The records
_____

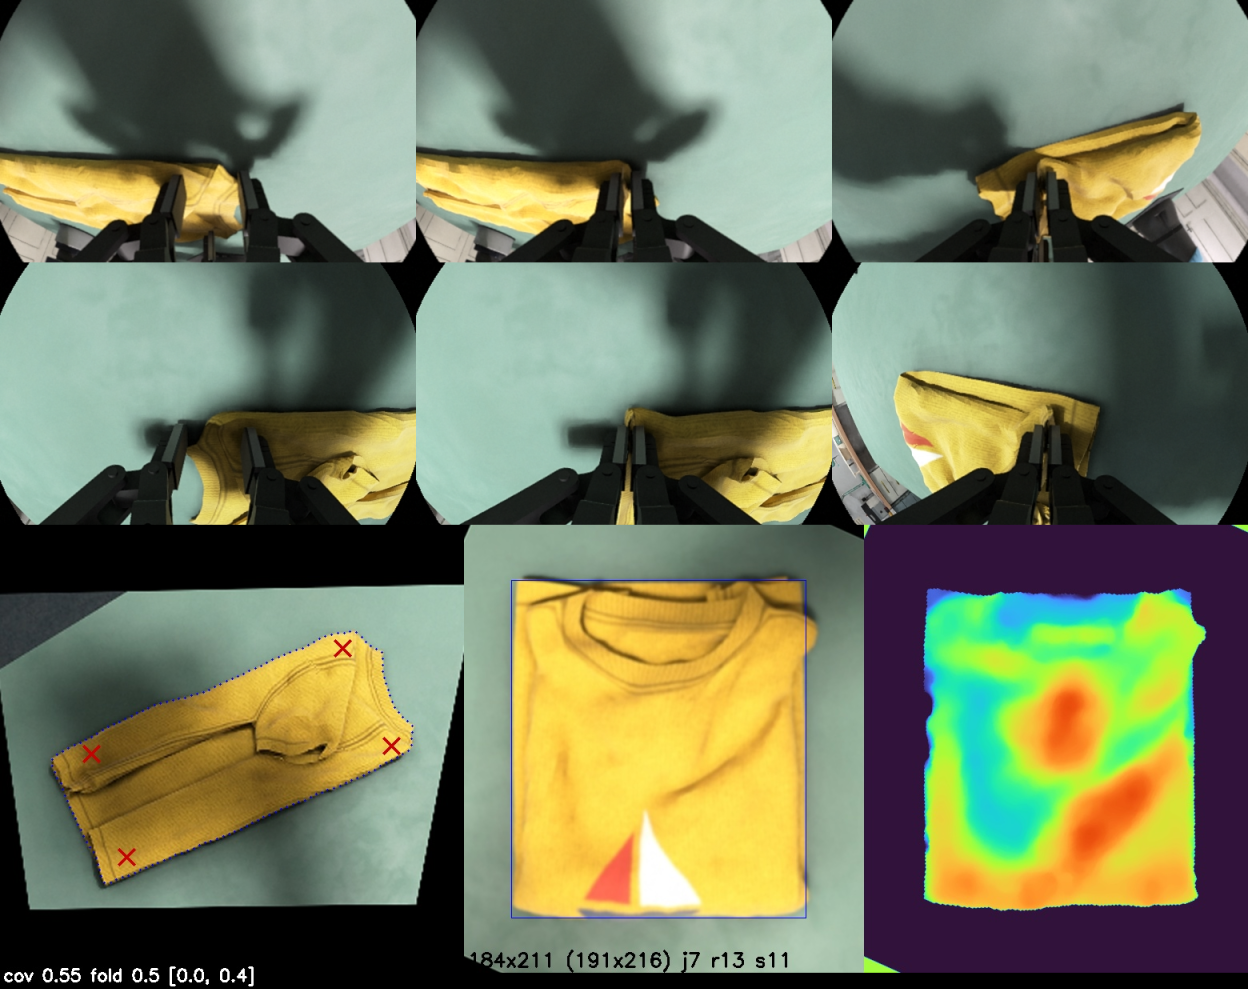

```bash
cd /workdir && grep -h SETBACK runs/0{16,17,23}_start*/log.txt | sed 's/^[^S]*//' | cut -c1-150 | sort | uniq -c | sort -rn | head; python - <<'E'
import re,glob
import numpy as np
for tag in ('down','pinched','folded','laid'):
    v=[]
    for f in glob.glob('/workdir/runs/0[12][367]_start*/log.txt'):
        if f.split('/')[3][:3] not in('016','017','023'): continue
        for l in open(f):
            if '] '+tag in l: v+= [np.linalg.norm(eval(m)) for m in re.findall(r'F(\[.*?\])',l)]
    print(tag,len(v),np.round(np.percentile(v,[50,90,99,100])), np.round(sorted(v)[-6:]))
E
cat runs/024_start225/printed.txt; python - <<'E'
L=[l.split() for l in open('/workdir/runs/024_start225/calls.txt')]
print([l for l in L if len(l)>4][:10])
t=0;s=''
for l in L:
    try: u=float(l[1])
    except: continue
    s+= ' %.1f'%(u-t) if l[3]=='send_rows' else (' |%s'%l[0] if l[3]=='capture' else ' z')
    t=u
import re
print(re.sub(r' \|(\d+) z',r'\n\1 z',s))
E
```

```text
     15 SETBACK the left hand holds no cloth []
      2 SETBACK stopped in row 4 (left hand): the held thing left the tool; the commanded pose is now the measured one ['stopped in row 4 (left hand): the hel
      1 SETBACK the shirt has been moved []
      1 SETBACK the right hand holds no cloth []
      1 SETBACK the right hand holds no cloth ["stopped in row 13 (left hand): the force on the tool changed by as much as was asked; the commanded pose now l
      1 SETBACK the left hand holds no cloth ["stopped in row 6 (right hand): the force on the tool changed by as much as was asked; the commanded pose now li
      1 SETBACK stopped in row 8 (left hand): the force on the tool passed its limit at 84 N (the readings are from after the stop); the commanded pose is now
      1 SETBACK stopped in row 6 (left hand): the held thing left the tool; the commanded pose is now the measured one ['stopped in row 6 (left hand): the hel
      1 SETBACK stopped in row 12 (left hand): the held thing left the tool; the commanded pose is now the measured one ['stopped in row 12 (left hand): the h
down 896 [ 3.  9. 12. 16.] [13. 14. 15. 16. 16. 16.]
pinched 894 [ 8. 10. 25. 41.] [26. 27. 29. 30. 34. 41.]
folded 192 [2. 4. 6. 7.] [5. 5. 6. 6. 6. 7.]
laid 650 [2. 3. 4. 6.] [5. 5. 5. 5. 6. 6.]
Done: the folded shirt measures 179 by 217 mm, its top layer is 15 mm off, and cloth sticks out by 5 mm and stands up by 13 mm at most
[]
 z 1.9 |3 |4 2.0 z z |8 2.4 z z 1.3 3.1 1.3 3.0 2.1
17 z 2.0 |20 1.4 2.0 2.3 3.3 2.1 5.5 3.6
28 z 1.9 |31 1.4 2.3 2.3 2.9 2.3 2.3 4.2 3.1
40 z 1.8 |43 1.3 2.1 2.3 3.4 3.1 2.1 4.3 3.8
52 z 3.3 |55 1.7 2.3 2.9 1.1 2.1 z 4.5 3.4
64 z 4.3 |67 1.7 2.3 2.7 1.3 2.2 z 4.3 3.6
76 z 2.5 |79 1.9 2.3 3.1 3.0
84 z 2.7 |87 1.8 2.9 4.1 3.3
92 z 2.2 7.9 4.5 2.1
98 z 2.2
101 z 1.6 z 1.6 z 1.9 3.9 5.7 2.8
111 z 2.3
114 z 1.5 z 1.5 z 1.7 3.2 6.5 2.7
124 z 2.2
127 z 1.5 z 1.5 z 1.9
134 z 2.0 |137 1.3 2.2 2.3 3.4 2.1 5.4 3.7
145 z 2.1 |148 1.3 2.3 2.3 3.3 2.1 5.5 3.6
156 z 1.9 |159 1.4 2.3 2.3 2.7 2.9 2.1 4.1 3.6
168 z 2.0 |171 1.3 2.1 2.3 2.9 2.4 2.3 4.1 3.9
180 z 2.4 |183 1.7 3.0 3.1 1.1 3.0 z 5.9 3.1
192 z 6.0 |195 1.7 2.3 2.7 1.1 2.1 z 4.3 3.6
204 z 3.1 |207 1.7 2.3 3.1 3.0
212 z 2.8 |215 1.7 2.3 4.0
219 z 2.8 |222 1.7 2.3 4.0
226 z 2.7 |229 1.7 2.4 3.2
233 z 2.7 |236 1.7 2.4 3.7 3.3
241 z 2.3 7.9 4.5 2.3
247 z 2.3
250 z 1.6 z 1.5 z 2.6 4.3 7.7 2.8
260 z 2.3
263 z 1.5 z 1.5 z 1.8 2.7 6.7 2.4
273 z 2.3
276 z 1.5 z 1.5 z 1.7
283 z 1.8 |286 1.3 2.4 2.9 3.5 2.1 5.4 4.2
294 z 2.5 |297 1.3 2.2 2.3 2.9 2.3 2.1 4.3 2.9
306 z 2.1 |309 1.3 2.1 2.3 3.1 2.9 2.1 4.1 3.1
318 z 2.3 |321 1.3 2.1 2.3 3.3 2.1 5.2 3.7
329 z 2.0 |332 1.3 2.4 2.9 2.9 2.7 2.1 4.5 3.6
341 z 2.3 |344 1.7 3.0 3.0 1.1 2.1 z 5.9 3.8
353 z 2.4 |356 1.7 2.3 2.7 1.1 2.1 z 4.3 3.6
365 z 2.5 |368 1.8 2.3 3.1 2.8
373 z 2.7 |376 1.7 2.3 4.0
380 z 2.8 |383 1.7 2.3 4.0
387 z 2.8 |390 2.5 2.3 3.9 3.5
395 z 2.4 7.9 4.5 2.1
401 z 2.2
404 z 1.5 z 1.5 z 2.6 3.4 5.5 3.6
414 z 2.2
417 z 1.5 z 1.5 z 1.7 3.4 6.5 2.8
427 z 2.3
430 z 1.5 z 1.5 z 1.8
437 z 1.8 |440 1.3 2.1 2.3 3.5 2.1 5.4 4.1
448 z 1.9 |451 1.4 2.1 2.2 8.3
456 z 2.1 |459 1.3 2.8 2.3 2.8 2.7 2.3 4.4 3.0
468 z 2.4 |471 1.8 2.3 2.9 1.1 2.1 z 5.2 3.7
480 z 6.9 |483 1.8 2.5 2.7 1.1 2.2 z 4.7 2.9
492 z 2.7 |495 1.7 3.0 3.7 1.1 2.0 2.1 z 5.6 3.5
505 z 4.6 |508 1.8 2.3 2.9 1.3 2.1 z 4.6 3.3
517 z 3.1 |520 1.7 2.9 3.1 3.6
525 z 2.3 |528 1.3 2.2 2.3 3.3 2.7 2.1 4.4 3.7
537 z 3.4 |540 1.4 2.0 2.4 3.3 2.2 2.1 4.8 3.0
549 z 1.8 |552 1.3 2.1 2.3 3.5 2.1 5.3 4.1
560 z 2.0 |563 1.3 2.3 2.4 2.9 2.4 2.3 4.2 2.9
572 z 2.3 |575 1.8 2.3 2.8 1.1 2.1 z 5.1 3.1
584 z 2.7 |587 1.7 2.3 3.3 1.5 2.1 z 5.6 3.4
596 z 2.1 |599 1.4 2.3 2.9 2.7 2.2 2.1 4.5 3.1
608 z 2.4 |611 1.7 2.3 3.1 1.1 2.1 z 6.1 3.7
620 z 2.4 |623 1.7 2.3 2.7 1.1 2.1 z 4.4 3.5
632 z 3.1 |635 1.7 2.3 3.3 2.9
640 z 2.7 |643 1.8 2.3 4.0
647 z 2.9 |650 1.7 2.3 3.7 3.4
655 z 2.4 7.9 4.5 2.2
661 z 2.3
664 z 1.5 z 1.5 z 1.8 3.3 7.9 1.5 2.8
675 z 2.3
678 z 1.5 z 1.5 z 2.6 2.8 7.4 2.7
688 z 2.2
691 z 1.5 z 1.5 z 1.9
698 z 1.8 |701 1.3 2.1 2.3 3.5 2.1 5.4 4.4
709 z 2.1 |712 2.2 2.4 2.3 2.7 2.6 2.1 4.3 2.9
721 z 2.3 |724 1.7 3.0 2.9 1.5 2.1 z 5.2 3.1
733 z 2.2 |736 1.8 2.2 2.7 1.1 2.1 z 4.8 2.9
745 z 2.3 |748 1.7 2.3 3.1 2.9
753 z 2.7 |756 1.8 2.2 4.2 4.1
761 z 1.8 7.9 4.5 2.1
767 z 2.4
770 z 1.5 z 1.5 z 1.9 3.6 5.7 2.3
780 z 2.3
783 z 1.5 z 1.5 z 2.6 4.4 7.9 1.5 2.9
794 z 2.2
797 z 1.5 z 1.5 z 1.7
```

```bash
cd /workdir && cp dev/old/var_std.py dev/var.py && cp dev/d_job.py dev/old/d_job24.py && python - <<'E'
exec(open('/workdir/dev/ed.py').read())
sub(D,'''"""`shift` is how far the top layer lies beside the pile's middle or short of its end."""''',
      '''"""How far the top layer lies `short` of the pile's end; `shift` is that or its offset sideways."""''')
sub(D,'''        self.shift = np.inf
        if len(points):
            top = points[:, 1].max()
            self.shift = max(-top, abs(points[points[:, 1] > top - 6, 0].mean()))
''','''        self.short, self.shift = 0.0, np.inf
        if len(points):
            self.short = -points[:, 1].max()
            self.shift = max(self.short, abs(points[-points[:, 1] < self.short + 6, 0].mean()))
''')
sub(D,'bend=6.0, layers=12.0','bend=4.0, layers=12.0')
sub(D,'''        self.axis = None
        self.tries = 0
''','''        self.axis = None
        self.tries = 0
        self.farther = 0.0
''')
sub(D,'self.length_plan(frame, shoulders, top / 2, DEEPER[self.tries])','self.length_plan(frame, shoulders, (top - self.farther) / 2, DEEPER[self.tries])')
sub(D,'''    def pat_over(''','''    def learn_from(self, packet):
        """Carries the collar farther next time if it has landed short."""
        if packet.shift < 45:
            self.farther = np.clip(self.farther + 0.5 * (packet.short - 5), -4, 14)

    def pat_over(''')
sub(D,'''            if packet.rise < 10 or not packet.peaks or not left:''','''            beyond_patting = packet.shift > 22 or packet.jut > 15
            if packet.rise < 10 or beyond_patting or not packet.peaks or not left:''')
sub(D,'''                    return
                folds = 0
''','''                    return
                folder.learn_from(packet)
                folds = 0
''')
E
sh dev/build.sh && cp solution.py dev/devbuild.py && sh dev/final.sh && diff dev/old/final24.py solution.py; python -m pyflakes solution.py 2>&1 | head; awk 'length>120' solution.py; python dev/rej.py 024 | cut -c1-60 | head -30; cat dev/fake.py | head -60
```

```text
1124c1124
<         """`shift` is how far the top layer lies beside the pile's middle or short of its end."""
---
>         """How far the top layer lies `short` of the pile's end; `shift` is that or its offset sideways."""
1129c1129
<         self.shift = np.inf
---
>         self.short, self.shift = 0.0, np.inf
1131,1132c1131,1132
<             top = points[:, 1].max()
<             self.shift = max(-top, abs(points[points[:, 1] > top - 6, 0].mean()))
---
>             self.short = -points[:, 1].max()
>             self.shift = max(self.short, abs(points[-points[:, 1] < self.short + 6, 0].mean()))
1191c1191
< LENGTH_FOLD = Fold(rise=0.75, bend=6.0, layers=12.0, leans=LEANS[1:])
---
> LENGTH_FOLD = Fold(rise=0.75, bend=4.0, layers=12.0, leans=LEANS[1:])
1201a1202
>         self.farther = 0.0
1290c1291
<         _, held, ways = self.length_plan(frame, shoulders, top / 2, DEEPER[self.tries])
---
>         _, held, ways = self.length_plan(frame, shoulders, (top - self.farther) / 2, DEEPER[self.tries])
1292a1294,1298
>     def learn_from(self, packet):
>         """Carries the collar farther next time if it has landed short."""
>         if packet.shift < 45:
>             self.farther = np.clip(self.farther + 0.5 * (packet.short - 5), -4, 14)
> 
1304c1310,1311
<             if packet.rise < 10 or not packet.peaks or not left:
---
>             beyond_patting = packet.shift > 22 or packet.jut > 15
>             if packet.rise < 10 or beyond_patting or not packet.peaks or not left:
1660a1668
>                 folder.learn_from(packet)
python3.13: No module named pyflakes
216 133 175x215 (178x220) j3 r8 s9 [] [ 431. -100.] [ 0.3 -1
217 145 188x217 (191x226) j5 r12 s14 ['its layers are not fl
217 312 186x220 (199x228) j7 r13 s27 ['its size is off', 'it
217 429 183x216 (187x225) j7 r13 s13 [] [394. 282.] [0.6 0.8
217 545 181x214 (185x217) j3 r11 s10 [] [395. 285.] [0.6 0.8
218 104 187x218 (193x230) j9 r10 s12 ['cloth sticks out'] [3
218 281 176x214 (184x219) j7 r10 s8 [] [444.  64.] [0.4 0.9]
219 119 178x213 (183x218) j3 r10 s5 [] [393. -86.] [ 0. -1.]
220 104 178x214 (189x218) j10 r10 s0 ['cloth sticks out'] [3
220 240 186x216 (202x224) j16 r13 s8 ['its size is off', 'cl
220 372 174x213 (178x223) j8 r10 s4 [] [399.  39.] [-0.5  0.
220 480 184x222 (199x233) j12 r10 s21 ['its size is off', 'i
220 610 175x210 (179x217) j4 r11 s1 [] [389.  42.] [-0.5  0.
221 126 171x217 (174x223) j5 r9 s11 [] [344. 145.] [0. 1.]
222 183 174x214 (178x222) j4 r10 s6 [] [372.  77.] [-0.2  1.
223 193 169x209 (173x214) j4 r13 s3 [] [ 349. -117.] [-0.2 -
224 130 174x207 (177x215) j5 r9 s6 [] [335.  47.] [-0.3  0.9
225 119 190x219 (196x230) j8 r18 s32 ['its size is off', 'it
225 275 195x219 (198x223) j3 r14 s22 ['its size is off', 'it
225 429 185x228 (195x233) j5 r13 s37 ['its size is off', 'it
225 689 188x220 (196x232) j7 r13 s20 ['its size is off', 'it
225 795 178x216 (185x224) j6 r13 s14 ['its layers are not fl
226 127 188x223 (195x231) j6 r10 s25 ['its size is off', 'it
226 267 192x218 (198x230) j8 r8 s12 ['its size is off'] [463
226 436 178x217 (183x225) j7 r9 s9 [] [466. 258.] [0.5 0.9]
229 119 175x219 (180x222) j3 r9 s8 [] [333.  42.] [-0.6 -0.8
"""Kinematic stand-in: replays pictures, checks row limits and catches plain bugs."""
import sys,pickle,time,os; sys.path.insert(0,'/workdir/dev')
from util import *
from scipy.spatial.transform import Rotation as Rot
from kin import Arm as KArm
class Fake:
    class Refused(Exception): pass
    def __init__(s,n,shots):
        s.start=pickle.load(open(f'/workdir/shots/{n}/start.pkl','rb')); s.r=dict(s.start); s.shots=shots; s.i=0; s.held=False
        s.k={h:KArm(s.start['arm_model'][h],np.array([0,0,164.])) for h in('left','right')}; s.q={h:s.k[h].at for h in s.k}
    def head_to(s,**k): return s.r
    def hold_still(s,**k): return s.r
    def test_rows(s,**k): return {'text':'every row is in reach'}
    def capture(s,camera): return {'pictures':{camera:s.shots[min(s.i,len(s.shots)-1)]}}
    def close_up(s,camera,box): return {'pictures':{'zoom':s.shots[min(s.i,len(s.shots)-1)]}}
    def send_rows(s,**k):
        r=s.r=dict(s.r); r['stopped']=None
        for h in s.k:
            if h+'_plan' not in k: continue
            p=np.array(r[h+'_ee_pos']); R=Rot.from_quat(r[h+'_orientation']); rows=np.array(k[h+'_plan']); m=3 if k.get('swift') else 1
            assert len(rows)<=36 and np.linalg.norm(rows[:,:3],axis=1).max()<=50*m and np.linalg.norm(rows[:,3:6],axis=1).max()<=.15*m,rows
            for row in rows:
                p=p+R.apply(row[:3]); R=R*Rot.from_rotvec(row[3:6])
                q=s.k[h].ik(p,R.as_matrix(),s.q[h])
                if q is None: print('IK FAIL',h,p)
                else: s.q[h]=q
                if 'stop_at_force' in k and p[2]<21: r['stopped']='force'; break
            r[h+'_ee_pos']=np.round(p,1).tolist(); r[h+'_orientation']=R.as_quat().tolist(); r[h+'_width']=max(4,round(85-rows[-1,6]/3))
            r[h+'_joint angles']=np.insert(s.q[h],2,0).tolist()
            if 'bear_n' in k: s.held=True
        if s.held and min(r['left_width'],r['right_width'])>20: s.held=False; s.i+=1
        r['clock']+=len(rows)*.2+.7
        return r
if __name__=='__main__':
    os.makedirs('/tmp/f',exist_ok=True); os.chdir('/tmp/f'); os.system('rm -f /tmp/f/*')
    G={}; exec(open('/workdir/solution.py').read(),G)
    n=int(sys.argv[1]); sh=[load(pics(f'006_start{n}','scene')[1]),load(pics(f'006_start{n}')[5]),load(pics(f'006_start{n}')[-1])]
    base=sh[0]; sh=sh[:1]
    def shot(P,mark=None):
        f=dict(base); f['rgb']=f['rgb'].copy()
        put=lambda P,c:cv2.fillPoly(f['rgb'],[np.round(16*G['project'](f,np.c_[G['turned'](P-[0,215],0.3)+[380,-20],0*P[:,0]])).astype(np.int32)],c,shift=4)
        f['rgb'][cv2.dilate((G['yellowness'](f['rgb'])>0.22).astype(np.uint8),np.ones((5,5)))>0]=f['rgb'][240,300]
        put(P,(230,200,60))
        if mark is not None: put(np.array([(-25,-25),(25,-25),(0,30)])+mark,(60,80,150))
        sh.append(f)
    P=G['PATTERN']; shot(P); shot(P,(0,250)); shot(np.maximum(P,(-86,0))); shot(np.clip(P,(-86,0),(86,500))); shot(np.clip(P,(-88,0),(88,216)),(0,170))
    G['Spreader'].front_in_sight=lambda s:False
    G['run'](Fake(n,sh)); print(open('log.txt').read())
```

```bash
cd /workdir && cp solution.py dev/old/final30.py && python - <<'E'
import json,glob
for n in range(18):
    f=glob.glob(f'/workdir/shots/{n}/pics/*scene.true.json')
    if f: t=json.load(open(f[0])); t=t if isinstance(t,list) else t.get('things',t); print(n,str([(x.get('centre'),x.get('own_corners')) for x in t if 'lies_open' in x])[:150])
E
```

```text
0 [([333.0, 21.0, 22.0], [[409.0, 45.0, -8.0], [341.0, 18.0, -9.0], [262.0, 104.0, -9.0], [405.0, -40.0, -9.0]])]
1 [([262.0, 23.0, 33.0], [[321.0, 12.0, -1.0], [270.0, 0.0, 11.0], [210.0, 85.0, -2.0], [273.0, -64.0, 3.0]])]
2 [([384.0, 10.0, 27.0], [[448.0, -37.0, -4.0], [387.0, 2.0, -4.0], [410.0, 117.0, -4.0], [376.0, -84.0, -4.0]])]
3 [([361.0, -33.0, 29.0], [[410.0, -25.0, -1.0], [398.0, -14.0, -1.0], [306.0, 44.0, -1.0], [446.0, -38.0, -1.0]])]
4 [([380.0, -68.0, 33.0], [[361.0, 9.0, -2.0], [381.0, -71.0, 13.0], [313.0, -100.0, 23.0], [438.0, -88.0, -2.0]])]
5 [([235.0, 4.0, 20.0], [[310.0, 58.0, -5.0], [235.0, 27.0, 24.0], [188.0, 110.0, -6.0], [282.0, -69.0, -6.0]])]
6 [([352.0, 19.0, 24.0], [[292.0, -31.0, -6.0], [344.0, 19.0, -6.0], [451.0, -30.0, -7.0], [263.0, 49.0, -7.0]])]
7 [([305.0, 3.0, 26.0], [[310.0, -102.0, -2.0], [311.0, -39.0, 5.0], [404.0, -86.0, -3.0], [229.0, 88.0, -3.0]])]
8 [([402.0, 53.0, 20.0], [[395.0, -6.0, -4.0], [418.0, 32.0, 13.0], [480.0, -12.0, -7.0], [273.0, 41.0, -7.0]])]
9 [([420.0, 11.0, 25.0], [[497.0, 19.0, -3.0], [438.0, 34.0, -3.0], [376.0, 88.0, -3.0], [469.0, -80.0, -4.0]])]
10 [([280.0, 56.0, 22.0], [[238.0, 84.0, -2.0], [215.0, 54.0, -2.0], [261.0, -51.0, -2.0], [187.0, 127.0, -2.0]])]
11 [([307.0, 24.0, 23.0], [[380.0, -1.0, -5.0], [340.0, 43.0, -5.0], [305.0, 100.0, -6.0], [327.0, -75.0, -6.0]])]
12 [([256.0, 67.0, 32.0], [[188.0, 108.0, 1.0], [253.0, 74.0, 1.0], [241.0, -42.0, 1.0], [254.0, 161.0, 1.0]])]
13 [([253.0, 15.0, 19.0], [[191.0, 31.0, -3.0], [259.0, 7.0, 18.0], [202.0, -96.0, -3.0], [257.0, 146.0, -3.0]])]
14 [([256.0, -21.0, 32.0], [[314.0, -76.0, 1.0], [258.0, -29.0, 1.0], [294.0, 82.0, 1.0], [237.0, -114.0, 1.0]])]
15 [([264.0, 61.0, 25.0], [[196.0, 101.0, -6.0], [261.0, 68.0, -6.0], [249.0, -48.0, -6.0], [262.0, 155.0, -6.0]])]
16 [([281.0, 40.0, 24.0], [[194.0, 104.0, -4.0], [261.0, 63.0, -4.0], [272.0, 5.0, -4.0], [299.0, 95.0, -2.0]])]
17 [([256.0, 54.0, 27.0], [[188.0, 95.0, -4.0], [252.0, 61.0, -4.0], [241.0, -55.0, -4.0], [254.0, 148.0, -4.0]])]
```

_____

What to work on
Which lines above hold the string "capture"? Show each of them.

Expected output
    s+= ' %.1f'%(u-t) if l[3]=='send_rows' else (' |%s'%l[0] if l[3]=='capture' else ' z')
    def capture(s,camera): return {'pictures':{camera:s.shots[min(s.i,len(s.shots)-1)]}}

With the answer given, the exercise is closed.